Hal ini, kata Ketua Umum PB Himpunan Mahasiswa Islam (HMI), Mulyadi P. Tamsir, bukan sekedar karena yang tertangkap adalah ketua lembaga tinggi negara, namun juga karena nilai operasi KPK yang sangat kecil jika dibandingkan dengan tugas dan wewenang KPK serta biaya yang harus dikeluarkan oleh negara untuk membiayai setiap kasus.
Bahkan, beberapa waktu lalu, KPK juga menggemparkan masyarakat karena melakukan penutupan kasus Bailout Century dan kasus Bantuan Likuiditas Bank Indonesia (BLBI). Kedua kasus ini merupakan kasus megaskandal yang merugikan negara triliunan rupiah.
"Perbandingan dua kasus tersebut memunculkan pertanyaan dalam pikiran kita, bagaimana keseriusan KPK dalam melakukan pemberantasan korupsi? Apakah murni untuk penegakan hukum atau hanya sebagai alat pencitraan? Berpihak kepada siapakah gerakan KPK, kepada rakyat atau konglomerat?? Menangkap koruptor atau justru melindungi koruptor?" kata Mulyadi dalam keterangan beberapa saat lalu (Senin, 19/8).
Mulyadi berharap KPK dapat bekerja secara serius melakukan penegakan hukum dengan menangkap koruptor untuk kepentingan rakyat.
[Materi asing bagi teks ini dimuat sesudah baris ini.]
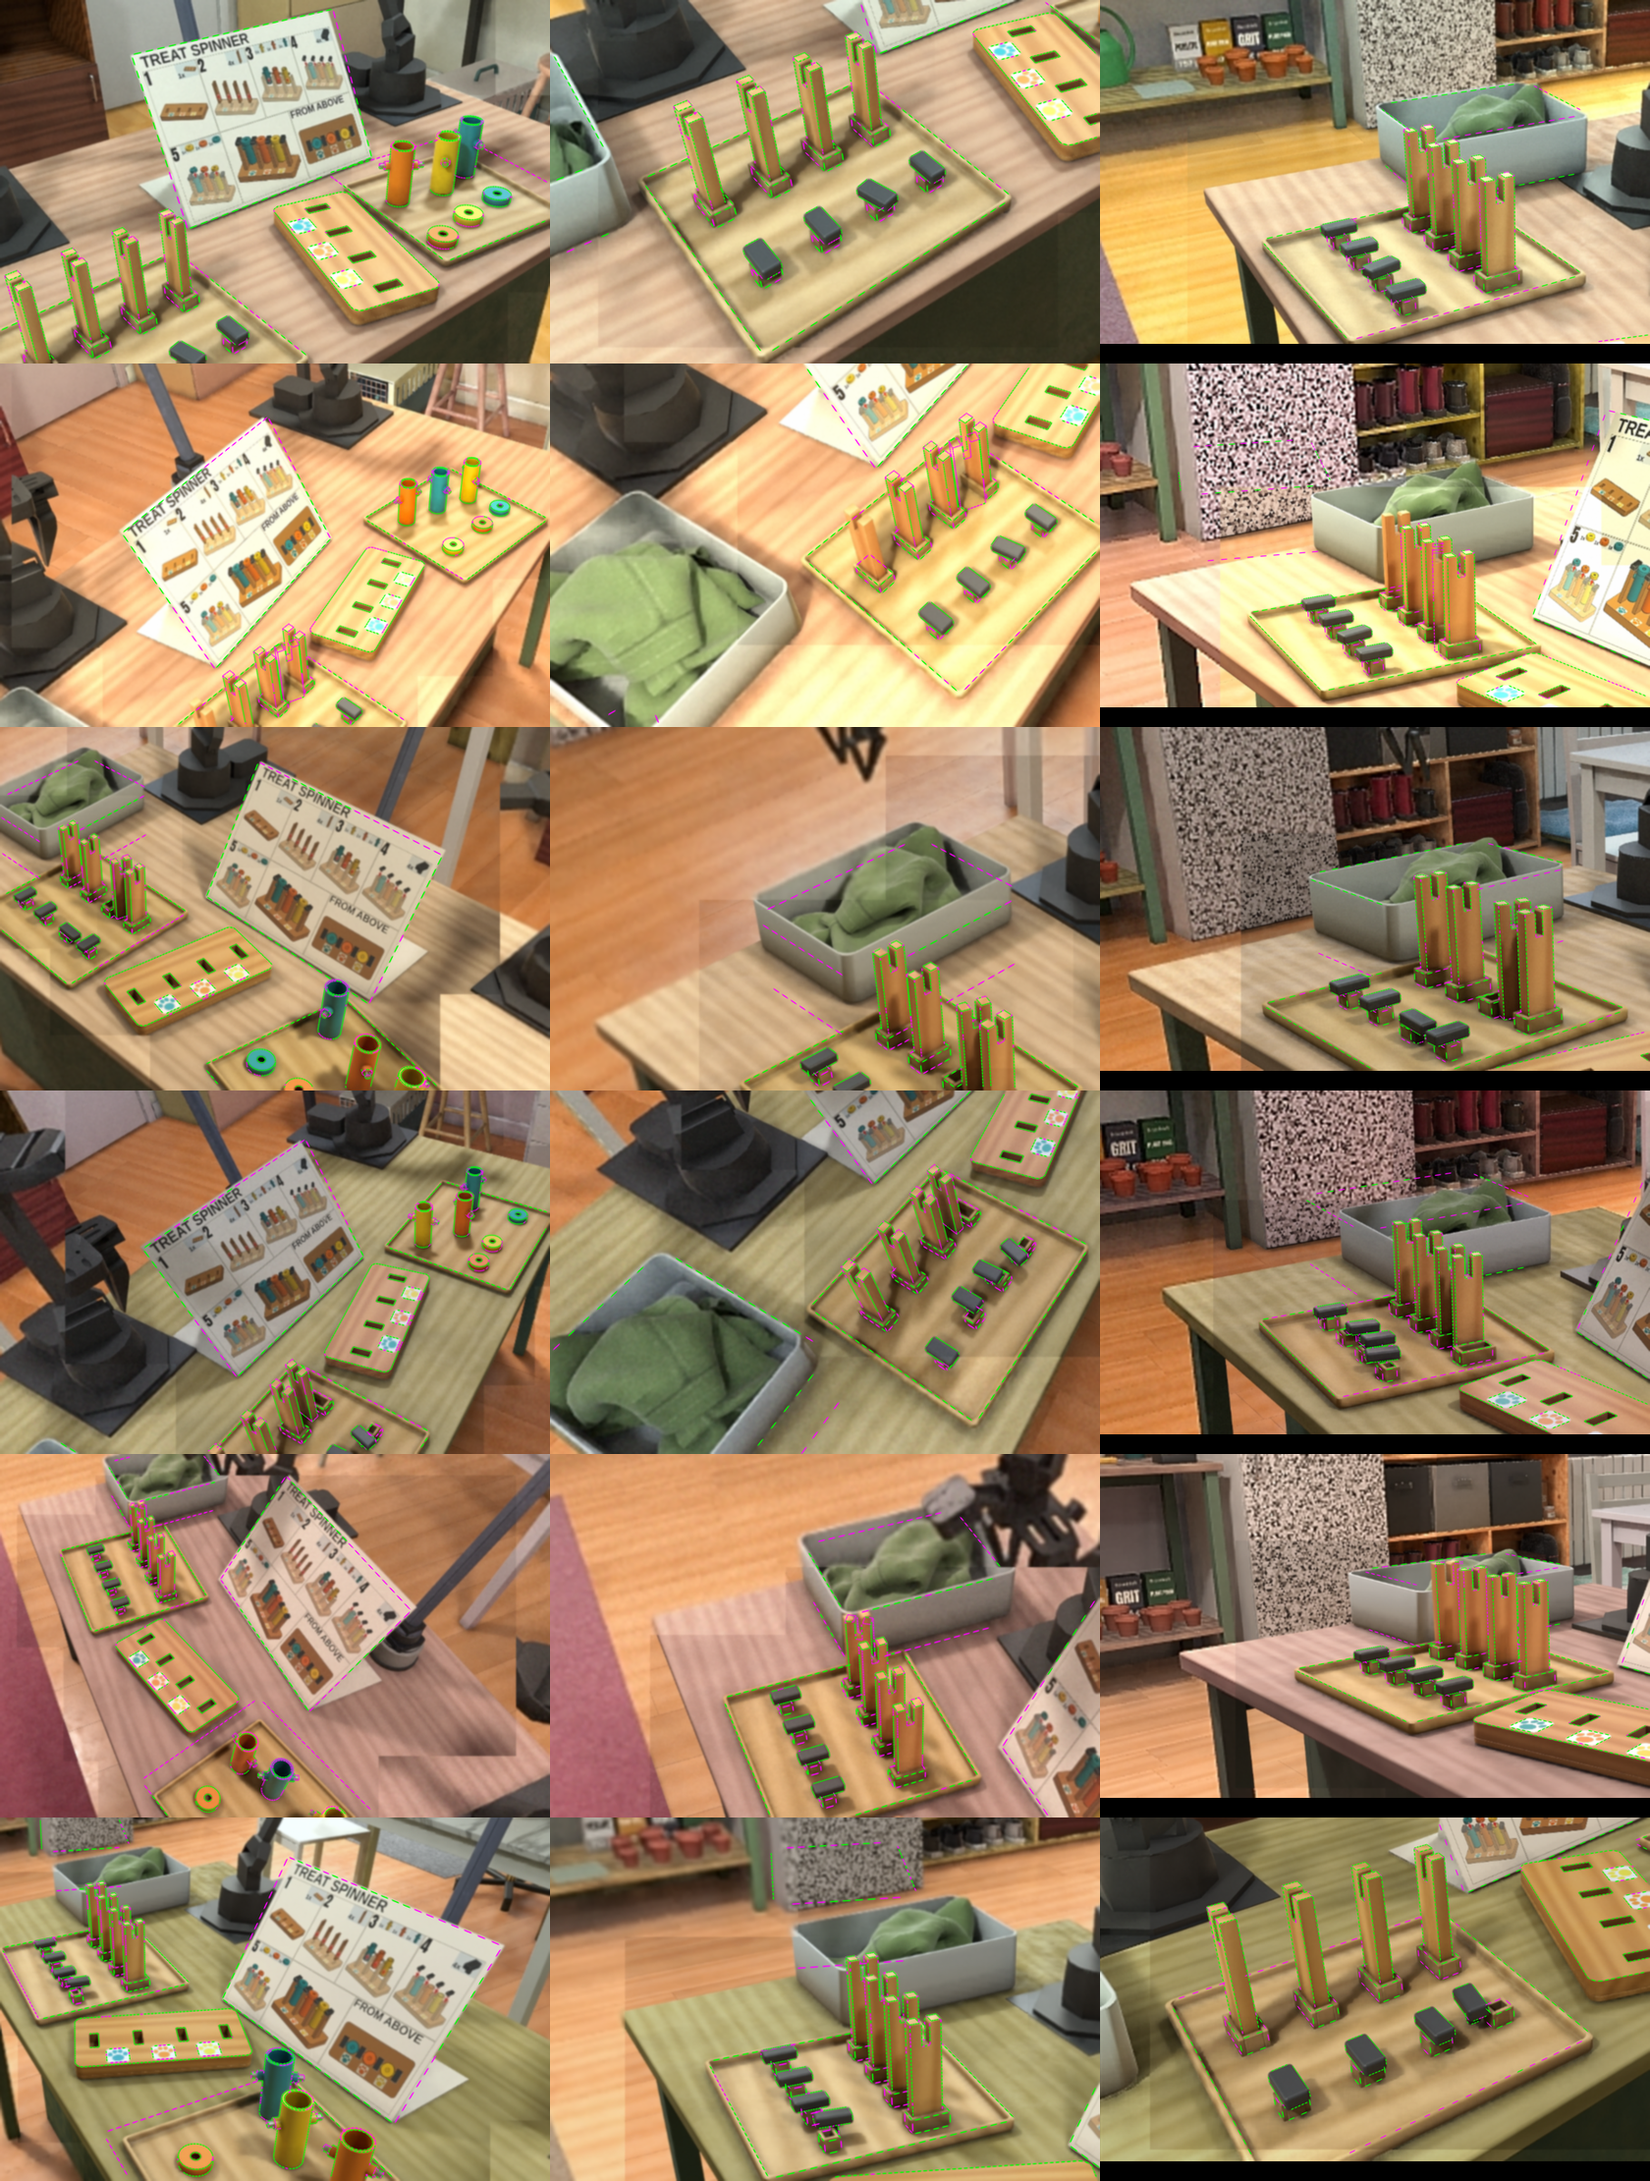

Dan karena itu, KPK mesti ingat bahwa tugasnya selain melakukan tindakan pemberantasan korupsi juga untuk mengembalikan uang negara.
"Kita berharap KPK bisa menangkap kasus-kasus besar, sehingga bisa menyelamatkan uang negara di tengah kondisi keuangan negara yang sedang mengalami defisit," tegas Mulyadi.
Sebagai salah satu solusi memperkecil defisit anggaran, sambung Mulyadi, seharusnya Presiden Jokowi juga dapat menginstruksikan KPK untuk segera mengungkap kasus megaskandal BLBI dan Billout Century, bukan justru dengan menutup kasus tersebut.
"Semoga Operasi Tangkap Tangan (OTT) terhadap Ketua DPD bukan dijadikan sebagai alat untuk menutupi pemberhentian kasus megaskandal yang melibatkan para cukong. Kita berharap KPK bisa kembali kepada tugas dan fungsinya, yakni melakukan pemberantasan dan pencegahan korupsi serta mengembalikan uang negara," demikian Mulyadi.